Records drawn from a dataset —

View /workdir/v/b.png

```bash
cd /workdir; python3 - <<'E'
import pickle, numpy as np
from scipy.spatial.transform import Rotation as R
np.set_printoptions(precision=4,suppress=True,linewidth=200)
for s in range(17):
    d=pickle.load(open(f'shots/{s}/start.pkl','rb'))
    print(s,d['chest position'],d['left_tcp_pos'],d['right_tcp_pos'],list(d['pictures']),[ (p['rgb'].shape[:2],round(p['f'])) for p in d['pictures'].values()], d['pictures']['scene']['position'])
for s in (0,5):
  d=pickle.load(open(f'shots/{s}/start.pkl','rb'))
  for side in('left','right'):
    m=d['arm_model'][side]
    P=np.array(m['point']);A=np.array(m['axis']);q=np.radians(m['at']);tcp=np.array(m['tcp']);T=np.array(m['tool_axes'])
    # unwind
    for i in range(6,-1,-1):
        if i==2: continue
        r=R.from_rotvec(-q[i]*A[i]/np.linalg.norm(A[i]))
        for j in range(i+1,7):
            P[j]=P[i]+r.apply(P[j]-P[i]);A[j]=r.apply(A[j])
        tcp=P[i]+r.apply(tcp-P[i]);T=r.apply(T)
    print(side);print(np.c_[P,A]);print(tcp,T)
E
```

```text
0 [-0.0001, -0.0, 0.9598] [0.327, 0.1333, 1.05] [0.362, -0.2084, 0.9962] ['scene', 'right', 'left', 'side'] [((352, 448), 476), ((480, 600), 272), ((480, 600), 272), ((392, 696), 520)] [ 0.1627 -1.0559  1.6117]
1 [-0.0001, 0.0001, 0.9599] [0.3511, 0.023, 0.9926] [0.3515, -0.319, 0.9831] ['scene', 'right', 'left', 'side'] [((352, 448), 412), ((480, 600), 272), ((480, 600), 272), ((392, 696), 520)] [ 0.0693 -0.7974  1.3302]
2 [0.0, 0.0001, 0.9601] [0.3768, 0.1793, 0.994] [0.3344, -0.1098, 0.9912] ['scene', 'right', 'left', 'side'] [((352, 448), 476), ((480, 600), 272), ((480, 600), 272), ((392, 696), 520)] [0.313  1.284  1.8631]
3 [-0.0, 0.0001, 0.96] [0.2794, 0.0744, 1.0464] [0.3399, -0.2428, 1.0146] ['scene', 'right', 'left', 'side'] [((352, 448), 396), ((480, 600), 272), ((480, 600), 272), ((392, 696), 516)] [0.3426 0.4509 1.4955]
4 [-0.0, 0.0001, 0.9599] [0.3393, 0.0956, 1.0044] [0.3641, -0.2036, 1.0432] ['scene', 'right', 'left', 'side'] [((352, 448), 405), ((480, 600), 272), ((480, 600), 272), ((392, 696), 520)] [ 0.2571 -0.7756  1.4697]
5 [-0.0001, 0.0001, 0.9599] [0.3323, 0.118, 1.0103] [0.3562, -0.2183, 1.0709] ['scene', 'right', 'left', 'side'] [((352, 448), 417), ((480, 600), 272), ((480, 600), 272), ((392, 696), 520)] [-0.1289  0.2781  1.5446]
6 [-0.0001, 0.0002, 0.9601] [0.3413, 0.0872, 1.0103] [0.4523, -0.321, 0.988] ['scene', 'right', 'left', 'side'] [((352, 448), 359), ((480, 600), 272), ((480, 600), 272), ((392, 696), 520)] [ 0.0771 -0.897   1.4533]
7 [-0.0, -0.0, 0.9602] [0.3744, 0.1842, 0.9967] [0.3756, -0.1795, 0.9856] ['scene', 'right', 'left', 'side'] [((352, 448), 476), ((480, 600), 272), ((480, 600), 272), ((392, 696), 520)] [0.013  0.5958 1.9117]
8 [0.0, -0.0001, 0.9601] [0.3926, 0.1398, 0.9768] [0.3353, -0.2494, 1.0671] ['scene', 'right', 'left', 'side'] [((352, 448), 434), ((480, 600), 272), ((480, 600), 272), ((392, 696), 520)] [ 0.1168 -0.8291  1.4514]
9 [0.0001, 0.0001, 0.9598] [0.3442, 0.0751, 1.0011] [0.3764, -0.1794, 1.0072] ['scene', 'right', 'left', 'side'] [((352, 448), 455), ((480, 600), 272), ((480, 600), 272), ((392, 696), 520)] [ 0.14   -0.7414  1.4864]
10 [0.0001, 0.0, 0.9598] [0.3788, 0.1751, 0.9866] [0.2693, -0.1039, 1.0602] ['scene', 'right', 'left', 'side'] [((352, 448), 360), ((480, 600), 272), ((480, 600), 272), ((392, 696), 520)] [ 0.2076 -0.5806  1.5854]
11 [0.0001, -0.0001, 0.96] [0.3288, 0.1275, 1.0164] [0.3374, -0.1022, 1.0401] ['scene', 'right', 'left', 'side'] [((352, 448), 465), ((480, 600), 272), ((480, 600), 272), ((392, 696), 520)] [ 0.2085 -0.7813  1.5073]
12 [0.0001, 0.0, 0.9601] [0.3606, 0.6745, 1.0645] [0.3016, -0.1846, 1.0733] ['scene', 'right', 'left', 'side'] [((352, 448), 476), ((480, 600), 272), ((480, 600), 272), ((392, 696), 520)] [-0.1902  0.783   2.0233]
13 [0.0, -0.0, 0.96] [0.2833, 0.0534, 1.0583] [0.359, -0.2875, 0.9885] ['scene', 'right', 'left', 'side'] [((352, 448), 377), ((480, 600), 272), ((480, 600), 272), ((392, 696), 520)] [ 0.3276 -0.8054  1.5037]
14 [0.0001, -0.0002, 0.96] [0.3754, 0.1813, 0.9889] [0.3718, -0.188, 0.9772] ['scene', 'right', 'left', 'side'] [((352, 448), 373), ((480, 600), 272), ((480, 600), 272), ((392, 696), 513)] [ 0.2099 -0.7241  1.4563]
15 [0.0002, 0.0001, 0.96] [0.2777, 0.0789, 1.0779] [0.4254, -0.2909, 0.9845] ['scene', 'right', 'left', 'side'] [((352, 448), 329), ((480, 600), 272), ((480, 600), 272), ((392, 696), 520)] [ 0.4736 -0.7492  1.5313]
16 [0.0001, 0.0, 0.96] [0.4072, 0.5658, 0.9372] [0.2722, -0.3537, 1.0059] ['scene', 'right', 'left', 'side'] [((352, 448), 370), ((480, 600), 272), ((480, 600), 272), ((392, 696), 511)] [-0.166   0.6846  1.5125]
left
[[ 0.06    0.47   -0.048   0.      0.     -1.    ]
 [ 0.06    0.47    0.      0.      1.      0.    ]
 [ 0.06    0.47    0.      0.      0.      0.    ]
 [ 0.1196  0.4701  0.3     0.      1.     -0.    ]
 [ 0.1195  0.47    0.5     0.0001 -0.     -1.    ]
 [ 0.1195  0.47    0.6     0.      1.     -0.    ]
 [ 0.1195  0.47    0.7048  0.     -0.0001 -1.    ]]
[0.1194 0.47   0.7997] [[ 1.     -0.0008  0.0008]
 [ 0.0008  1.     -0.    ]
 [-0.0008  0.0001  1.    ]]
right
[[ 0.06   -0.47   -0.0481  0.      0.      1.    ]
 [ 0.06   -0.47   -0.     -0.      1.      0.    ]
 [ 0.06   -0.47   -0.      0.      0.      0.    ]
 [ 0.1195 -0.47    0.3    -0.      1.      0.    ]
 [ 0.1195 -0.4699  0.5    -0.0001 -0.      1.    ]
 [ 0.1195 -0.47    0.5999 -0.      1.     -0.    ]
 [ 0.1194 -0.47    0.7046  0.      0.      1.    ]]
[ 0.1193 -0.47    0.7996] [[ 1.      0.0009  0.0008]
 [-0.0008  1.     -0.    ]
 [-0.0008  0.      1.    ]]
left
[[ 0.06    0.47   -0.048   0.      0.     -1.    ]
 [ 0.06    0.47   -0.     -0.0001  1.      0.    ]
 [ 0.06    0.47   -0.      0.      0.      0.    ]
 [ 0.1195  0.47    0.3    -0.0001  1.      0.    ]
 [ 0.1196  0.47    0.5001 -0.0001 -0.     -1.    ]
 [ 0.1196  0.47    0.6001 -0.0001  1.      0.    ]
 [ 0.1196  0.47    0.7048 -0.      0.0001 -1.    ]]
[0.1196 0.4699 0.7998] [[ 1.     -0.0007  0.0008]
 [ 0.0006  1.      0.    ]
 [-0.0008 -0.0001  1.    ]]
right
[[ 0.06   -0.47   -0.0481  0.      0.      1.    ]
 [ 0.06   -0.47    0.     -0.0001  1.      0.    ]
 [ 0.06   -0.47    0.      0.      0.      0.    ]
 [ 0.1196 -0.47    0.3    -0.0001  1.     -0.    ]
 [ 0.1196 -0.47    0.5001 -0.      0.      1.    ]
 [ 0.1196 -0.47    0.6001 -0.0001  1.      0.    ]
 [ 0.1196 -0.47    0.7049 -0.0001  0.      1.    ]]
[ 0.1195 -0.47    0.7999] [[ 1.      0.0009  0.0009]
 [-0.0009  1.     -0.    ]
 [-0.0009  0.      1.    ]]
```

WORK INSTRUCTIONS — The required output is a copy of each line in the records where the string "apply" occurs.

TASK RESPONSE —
            P[j]=P[i]+r.apply(P[j]-P[i]);A[j]=r.apply(A[j])
        tcp=P[i]+r.apply(tcp-P[i]);T=r.apply(T)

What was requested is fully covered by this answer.